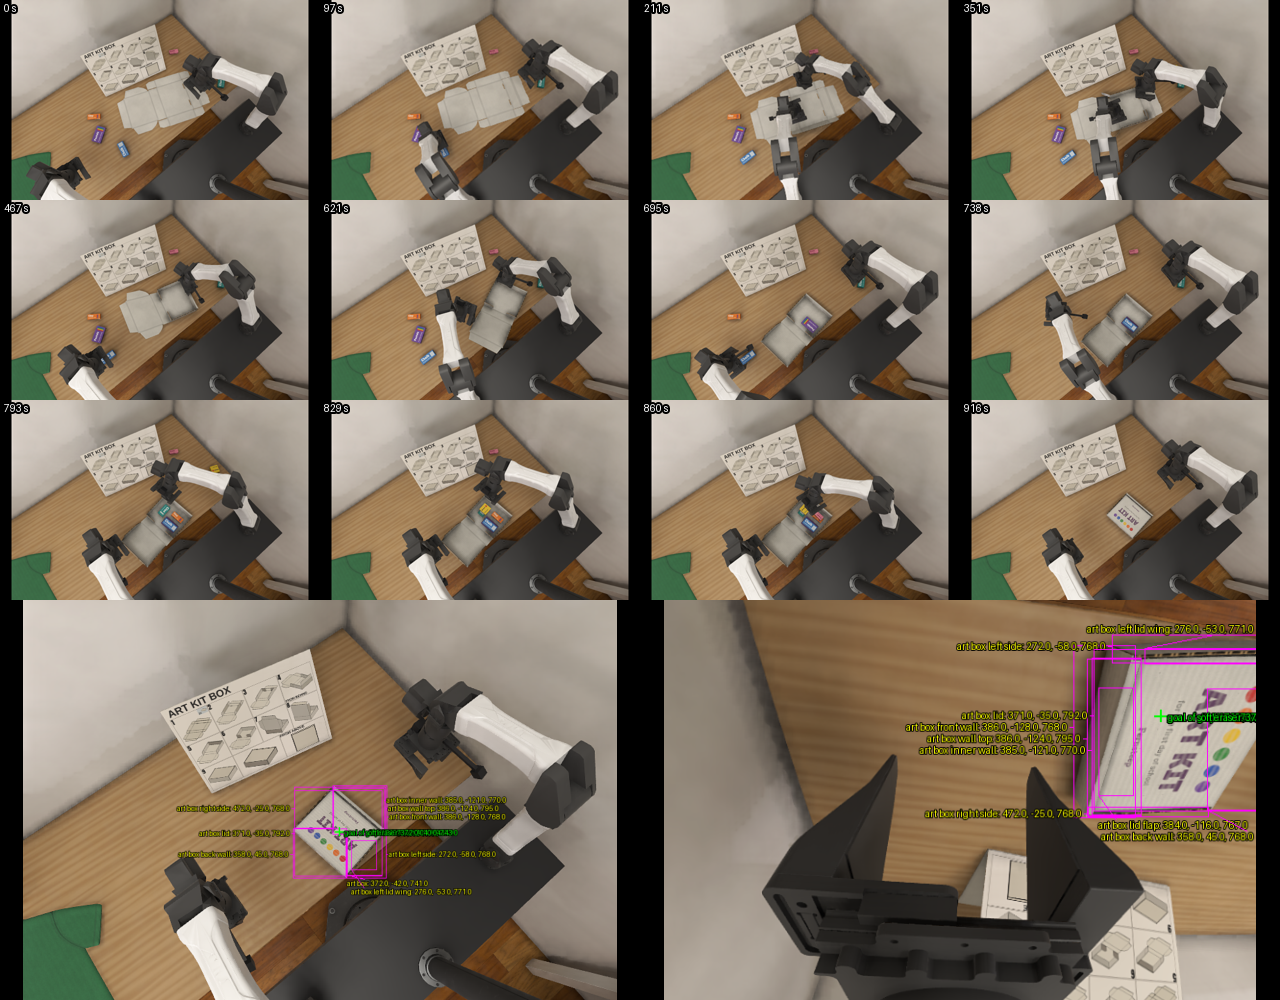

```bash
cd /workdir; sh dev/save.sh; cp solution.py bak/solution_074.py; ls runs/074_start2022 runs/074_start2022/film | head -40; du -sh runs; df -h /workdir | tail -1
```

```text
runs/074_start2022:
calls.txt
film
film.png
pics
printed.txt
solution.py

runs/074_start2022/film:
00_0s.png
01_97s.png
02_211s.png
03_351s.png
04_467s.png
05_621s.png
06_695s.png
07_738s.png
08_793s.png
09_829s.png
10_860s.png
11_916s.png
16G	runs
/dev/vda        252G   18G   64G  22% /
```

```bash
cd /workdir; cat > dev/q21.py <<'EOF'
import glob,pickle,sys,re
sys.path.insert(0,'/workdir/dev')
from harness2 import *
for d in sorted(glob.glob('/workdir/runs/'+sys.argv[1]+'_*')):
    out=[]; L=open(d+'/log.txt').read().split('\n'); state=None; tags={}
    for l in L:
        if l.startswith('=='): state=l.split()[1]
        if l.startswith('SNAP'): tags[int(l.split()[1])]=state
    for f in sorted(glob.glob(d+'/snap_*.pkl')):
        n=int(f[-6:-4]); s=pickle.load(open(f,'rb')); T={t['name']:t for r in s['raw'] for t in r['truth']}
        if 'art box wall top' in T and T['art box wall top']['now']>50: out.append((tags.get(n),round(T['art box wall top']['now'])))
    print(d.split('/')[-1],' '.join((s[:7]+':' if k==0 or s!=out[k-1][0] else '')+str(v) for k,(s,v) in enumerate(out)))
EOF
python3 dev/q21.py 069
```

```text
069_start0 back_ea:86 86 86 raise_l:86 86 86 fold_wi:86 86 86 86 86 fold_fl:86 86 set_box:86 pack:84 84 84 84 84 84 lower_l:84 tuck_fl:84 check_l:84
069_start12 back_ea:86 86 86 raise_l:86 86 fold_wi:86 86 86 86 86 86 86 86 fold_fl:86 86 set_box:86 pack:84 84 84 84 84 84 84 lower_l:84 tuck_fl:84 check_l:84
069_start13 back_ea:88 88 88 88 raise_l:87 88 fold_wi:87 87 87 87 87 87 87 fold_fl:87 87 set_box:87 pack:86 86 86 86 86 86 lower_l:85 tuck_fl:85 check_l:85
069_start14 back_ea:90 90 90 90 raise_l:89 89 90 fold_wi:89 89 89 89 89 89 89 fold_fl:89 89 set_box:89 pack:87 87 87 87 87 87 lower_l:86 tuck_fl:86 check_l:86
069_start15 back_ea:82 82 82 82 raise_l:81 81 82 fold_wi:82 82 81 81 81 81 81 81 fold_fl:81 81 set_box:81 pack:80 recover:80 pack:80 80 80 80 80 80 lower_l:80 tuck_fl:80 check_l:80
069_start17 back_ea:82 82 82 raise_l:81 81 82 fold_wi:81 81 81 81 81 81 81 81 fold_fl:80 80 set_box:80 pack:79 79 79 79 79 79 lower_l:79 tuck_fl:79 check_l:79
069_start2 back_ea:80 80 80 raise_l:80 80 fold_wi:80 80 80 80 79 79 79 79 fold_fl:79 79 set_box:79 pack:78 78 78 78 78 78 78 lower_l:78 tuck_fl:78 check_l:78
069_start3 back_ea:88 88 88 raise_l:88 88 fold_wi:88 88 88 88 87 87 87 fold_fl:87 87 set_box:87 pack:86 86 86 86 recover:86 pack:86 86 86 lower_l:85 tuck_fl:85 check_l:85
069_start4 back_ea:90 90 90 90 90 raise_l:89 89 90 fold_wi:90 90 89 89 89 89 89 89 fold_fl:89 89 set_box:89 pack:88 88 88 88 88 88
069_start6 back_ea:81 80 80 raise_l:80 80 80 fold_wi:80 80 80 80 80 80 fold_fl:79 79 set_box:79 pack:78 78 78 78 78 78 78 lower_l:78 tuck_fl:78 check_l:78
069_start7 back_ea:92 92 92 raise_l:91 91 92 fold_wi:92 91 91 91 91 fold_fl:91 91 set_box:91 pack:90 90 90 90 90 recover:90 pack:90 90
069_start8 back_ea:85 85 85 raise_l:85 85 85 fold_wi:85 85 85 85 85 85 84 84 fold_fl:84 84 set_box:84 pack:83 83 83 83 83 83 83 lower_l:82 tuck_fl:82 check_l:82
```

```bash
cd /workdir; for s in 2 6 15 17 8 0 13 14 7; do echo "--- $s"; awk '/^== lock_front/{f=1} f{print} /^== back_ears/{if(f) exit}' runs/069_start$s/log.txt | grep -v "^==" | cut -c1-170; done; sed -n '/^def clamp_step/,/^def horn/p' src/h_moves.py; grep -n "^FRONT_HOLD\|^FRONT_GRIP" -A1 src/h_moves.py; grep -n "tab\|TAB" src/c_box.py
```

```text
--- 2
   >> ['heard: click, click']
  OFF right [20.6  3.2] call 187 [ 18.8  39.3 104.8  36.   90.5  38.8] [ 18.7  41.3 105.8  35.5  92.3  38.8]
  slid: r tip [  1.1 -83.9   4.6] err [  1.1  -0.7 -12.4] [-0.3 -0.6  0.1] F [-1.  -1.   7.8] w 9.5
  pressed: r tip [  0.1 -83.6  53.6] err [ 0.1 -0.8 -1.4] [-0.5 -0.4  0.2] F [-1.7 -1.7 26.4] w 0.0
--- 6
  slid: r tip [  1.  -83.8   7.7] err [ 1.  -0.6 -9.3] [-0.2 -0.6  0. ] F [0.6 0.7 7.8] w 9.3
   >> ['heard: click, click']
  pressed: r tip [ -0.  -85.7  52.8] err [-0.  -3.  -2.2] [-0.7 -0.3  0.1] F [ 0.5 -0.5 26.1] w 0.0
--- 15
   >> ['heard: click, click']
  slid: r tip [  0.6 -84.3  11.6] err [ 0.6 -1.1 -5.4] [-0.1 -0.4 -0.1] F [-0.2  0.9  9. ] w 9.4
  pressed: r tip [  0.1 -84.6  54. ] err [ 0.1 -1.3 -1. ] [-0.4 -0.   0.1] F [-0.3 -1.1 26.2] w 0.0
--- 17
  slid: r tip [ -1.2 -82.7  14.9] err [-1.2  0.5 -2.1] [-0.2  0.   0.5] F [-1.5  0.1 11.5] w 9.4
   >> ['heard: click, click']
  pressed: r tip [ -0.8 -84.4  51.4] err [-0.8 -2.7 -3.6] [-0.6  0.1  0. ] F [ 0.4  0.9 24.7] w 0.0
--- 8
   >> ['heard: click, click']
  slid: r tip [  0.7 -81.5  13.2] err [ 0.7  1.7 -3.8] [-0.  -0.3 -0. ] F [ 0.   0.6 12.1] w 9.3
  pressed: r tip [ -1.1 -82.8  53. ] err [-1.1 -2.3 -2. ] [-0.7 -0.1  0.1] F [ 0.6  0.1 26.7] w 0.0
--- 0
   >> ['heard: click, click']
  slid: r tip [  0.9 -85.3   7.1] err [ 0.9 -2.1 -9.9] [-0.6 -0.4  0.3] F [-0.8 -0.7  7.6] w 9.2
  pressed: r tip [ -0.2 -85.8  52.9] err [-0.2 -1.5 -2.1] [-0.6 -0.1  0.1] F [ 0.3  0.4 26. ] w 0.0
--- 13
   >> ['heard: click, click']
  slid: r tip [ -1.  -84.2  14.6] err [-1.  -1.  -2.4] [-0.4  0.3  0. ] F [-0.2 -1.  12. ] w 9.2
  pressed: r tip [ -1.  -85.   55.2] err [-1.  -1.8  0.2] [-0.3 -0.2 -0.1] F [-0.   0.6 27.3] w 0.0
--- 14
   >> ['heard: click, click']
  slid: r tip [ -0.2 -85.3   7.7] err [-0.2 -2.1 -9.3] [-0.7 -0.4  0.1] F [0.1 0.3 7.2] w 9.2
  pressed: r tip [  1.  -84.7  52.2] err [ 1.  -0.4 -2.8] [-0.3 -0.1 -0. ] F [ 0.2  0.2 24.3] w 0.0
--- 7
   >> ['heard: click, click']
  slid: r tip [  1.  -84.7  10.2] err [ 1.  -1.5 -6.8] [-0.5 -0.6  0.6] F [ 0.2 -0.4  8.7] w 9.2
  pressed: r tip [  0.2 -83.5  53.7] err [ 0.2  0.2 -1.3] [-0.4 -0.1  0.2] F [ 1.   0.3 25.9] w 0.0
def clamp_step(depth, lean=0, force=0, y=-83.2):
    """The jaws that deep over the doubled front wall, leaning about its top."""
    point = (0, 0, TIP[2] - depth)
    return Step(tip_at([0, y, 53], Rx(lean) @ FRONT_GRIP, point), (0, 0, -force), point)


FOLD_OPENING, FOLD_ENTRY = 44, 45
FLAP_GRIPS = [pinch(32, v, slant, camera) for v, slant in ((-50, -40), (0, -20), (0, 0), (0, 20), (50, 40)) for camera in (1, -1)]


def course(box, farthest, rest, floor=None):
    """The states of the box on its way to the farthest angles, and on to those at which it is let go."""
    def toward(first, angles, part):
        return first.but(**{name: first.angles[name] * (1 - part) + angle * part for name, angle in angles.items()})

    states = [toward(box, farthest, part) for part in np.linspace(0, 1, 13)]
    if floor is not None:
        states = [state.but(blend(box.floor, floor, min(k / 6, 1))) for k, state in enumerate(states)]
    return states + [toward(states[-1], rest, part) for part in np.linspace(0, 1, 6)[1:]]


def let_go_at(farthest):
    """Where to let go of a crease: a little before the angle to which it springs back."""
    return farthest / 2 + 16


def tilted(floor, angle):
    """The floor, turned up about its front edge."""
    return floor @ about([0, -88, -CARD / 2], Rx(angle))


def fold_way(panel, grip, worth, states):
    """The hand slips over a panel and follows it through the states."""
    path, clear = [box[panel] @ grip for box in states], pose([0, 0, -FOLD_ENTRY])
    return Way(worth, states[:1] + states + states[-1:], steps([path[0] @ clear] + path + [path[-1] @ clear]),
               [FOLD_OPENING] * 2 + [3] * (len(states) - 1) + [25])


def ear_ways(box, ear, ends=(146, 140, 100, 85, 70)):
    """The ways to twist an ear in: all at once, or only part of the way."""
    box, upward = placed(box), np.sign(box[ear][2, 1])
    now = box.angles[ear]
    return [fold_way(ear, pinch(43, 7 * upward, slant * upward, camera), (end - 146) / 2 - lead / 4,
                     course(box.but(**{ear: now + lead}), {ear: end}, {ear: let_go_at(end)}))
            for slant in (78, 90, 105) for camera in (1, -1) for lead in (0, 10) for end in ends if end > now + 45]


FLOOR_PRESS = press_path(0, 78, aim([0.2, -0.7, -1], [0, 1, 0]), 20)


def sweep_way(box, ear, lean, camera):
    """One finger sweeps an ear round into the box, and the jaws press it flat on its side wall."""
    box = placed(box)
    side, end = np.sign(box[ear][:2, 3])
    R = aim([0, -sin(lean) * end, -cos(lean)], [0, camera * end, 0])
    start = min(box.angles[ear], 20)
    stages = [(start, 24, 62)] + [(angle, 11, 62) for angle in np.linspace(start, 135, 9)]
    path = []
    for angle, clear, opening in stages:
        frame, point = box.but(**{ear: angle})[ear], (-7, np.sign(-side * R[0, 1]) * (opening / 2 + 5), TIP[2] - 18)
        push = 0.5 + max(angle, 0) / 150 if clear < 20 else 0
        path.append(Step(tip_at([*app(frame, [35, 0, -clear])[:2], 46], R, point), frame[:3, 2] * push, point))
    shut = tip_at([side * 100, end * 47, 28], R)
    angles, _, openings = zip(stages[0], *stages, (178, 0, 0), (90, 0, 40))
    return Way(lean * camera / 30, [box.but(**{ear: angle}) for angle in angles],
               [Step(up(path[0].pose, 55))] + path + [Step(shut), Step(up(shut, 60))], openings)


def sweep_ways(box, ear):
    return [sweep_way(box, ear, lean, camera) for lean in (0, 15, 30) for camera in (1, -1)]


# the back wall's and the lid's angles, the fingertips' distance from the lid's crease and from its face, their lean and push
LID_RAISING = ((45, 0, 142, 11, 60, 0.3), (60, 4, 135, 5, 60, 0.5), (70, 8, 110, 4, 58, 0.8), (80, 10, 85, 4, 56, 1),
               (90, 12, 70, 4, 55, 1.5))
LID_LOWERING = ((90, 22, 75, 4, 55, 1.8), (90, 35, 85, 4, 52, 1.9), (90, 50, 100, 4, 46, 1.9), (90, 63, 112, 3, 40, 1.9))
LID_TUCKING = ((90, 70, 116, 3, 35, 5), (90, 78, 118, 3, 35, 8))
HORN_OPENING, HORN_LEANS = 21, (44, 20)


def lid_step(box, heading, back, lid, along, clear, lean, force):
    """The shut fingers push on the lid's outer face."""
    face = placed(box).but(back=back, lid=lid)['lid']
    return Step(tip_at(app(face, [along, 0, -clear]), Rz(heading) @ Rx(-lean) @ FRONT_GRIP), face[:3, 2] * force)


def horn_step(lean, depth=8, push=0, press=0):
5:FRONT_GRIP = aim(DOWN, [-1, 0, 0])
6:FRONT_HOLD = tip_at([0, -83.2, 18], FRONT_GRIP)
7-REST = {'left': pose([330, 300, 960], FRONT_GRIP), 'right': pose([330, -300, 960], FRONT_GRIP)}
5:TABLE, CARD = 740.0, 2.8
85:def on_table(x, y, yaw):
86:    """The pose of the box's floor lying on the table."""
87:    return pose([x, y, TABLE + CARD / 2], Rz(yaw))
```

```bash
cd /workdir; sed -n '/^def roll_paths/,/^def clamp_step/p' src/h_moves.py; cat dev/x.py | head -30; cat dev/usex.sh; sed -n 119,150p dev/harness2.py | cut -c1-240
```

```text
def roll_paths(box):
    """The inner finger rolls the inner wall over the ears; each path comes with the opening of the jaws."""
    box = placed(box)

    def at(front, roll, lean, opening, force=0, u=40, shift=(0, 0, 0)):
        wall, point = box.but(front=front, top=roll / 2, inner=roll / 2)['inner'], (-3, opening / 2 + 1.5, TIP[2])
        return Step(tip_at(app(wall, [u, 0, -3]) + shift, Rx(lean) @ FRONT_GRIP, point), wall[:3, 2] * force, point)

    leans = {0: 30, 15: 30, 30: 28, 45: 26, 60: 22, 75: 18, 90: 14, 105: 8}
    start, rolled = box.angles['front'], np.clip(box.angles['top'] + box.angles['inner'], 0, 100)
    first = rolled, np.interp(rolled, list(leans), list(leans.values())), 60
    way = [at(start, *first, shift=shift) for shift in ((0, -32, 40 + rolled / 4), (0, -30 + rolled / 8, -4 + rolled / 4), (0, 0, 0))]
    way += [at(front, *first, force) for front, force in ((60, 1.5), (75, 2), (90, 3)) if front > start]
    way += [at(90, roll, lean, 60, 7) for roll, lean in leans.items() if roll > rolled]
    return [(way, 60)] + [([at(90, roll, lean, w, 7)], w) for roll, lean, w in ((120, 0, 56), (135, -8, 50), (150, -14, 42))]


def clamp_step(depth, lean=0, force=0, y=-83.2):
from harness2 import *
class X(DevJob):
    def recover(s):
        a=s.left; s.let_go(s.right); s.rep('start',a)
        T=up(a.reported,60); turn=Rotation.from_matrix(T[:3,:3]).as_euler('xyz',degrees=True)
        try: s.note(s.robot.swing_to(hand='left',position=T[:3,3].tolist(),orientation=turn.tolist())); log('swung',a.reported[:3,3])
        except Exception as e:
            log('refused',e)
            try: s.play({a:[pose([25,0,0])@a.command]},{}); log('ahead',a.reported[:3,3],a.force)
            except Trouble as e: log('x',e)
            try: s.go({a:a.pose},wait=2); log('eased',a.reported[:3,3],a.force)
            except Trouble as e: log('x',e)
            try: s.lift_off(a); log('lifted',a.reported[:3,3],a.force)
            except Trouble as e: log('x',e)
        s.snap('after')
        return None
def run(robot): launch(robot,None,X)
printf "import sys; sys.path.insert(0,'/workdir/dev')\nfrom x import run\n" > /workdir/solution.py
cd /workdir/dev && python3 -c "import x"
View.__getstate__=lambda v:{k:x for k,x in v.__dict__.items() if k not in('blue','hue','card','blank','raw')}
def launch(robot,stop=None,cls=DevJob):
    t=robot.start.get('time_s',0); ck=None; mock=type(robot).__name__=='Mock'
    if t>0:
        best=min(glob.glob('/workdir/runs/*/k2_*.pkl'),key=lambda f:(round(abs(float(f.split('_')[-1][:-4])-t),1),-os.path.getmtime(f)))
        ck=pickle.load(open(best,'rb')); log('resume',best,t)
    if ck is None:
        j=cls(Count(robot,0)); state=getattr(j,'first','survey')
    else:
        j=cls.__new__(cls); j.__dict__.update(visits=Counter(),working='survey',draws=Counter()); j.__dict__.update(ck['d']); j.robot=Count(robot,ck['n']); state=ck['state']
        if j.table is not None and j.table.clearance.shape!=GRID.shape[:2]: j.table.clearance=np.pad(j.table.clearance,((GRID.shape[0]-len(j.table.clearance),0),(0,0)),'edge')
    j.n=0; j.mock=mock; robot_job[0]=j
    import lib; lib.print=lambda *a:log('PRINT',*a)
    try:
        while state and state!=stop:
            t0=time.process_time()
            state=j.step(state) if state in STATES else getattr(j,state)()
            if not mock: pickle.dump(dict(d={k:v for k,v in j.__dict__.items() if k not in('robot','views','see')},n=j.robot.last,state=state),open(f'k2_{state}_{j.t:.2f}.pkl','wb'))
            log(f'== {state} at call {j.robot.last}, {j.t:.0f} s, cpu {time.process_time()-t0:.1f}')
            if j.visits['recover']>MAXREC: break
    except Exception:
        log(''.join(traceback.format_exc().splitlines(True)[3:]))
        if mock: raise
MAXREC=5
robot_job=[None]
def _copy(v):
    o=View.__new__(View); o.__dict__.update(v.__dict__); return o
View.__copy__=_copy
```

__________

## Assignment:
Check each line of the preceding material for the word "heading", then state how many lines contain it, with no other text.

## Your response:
2